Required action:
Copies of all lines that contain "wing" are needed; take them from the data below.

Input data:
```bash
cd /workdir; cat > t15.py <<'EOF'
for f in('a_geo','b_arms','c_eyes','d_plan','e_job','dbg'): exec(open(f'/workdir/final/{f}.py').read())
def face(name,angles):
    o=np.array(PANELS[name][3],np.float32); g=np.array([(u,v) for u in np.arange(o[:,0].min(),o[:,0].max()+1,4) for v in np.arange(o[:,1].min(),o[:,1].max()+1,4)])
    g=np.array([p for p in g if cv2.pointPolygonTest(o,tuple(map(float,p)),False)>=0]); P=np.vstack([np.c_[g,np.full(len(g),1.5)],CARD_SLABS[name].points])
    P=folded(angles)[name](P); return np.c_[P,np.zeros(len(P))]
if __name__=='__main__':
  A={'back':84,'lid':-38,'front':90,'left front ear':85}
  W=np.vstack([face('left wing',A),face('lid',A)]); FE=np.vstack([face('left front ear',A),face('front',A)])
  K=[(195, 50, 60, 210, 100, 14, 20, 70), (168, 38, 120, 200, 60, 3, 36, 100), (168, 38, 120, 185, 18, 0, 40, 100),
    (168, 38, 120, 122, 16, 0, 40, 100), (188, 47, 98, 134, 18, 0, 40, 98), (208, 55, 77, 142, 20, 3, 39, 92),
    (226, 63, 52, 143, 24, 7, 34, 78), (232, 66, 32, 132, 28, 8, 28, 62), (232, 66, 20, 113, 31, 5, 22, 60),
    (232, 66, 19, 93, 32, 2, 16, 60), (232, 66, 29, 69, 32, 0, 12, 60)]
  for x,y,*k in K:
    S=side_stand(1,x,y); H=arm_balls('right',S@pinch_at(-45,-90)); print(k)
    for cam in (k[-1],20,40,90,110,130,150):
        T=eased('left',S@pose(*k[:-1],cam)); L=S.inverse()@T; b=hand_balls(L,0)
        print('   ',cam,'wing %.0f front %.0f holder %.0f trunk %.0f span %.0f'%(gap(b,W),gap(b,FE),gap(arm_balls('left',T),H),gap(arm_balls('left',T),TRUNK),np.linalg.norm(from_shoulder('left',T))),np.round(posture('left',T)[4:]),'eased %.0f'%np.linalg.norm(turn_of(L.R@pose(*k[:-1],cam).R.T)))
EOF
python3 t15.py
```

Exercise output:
  W=np.vstack([face('left wing',A),face('lid',A)]); FE=np.vstack([face('left front ear',A),face('front',A)])
        print('   ',cam,'wing %.0f front %.0f holder %.0f trunk %.0f span %.0f'%(gap(b,W),gap(b,FE),gap(arm_balls('left',T),H),gap(arm_balls('left',T),TRUNK),np.linalg.norm(from_shoulder('left',T))),np.round(posture('left',T)[4:]),'eased %.0f'%np.linalg.norm(turn_of(L.R@pose(*k[:-1],cam).R.T)))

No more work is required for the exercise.